Adults 27-29 mm SVL. Dendrobates mysteriosus is the only Peruvian representative in the subfamily Dendrobatinae which is larger than ~22 mm SVL. Morphologically, this is one of the most distinctive poison frogs. Adults are black or brown with white ‘polka-dots’ covering the dorsal and ventral sides of the entire body and appendages. Although this spotting is highly variable, adults consistently have a single spot under the chin, and an ovoid spot on the underside of the thighs. Dorsal skin relatively granular. First finger slightly shorter than the second although well developed.

Tadpoles are black and elongate, with a labial tooth row formula of 2(2)/3(1).
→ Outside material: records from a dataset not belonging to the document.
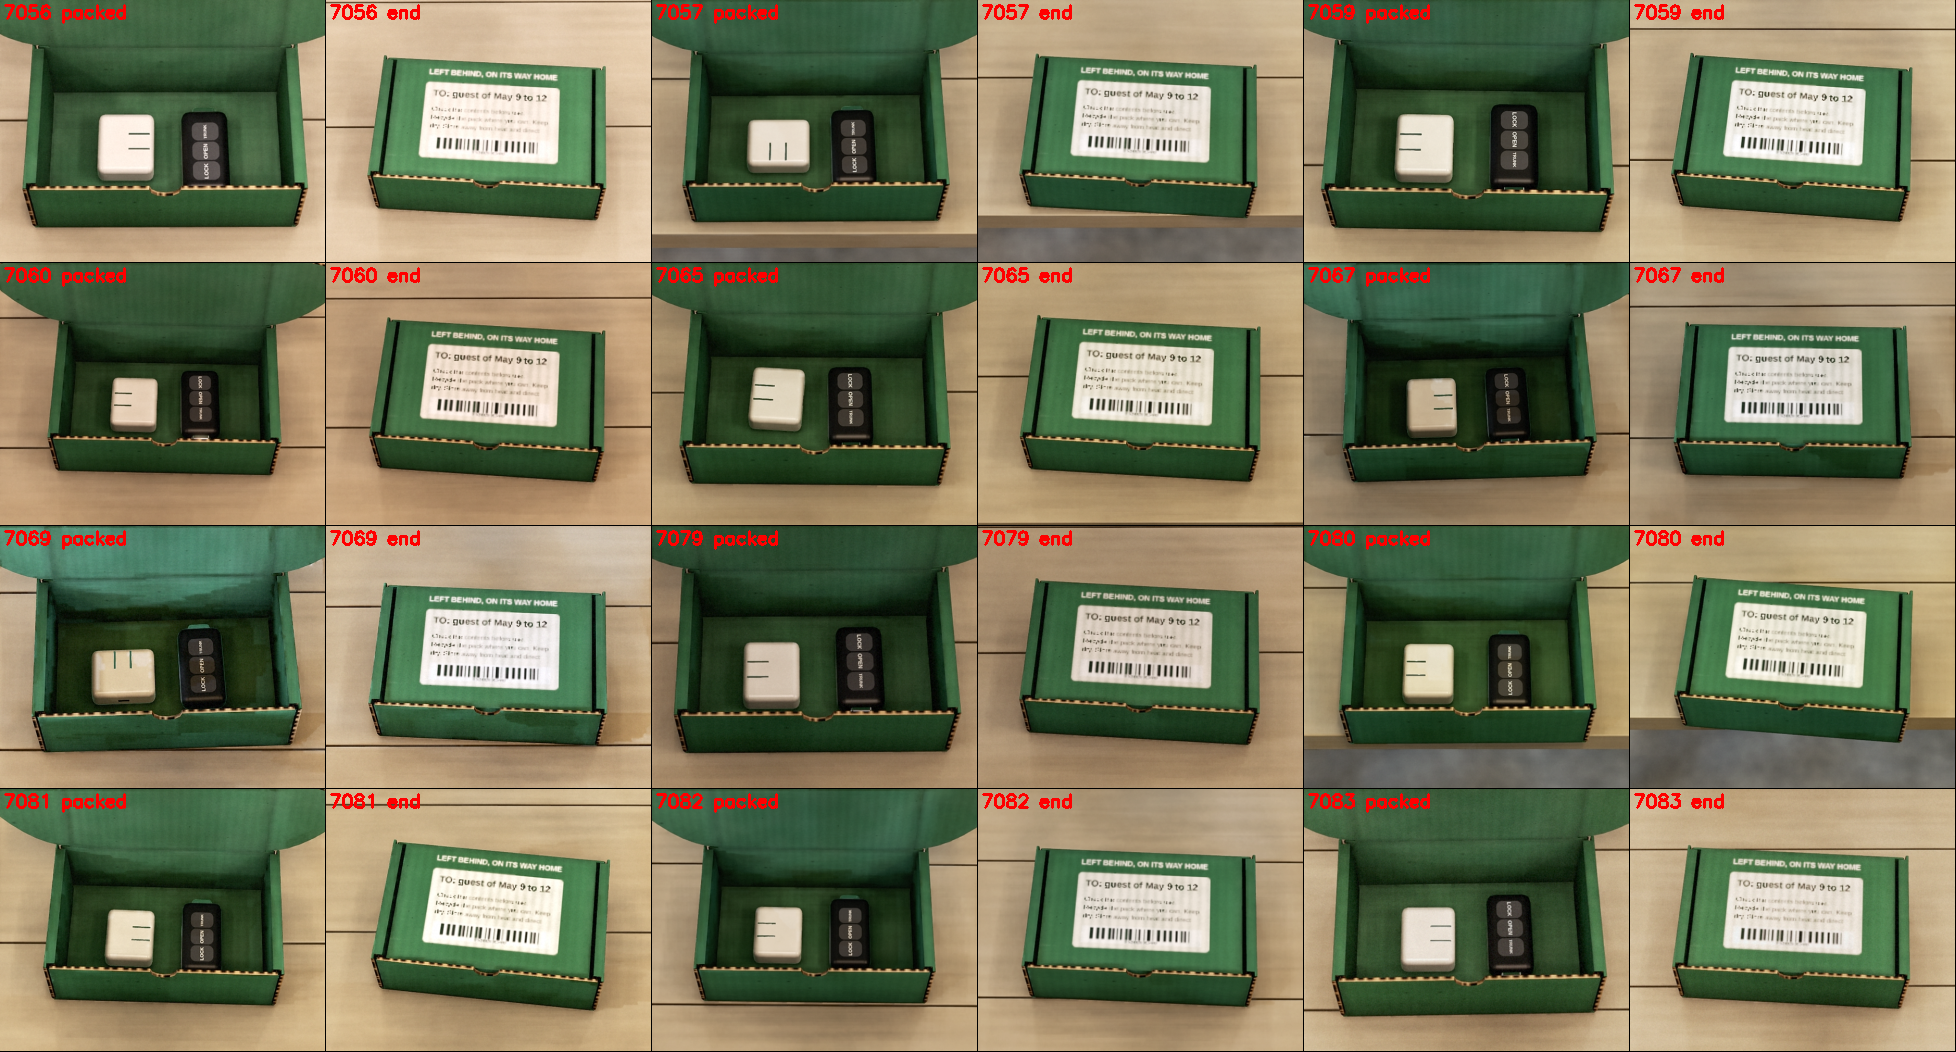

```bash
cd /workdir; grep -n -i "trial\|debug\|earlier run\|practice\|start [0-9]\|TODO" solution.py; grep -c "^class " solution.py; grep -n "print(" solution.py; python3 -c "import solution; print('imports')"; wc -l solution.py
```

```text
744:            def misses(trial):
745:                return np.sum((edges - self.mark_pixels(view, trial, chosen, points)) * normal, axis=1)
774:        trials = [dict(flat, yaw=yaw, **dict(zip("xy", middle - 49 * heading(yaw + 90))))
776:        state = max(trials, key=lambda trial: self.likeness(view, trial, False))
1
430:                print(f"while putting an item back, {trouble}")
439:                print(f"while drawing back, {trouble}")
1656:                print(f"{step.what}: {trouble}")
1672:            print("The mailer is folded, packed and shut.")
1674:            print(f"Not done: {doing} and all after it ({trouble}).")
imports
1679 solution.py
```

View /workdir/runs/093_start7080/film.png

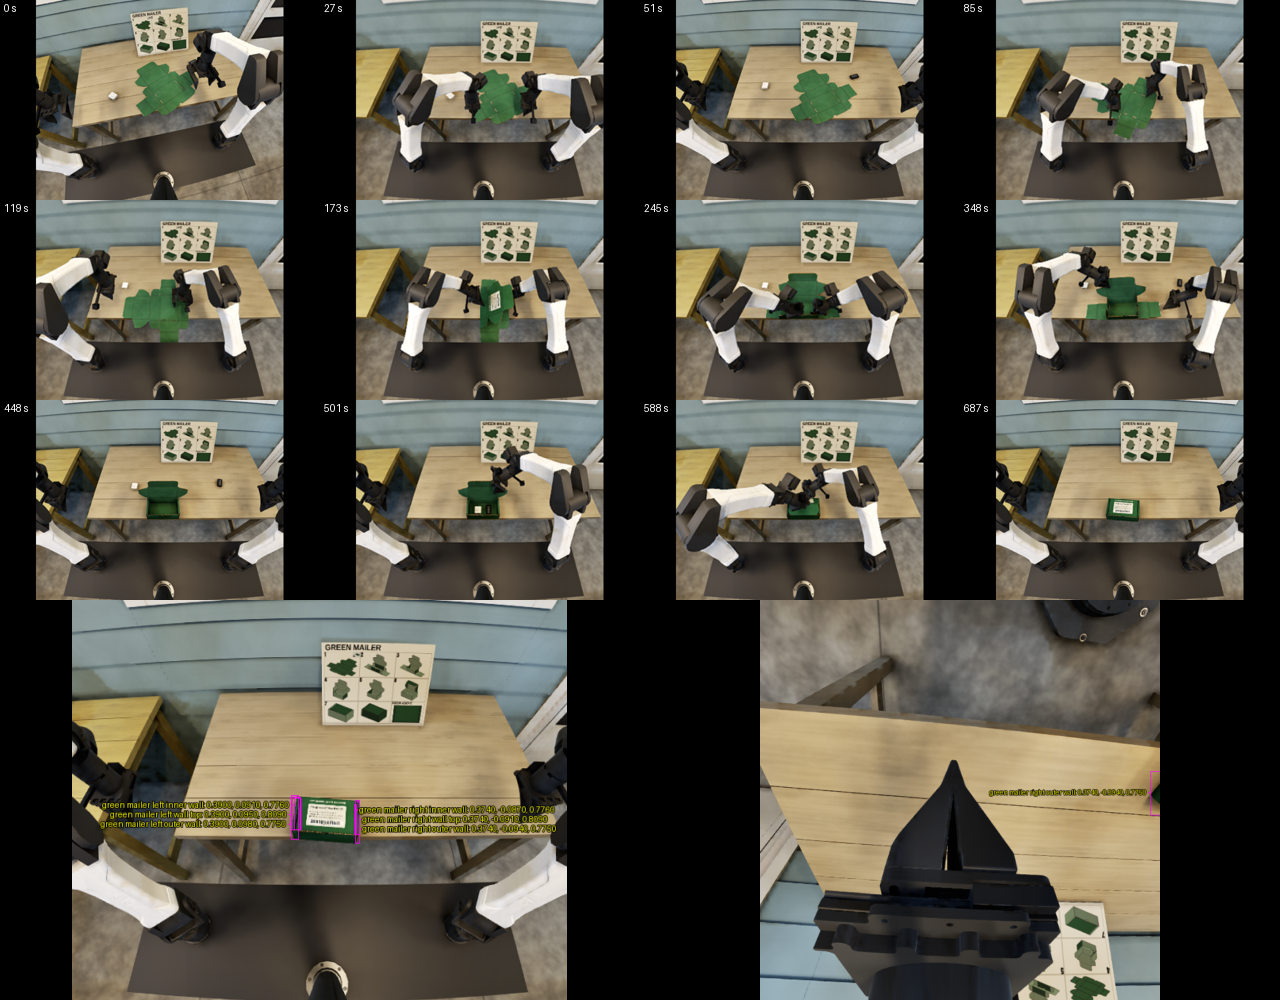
This species was rediscovered in 1989, 60 years after its original collection (Schulte 1990). Myers (1982) suggested this species was a close relative of D. captivus on the basis of hand morphology and a pale, ovoid spot under the thigh. Schulte (1990) vehemently opposed this hypothesis, suggesting that D. mysteriosus was more closely related to members of Oophaga on the basis of size and call parameters, although he did not provide any useful call characteristics aside from dominant frequency. Twomey and Brown (2008) provided the first phylogenetic analysis containing both D. captivus and D. mysteriosus, and found support for Myers’ hypothesis that these two species were close relatives. Because of the genetic and morphological dissimilarities between these species and all other species of Ranitomeya, Twomey and Brown (2008) proposed a new genus, Dendrobates, to include these species.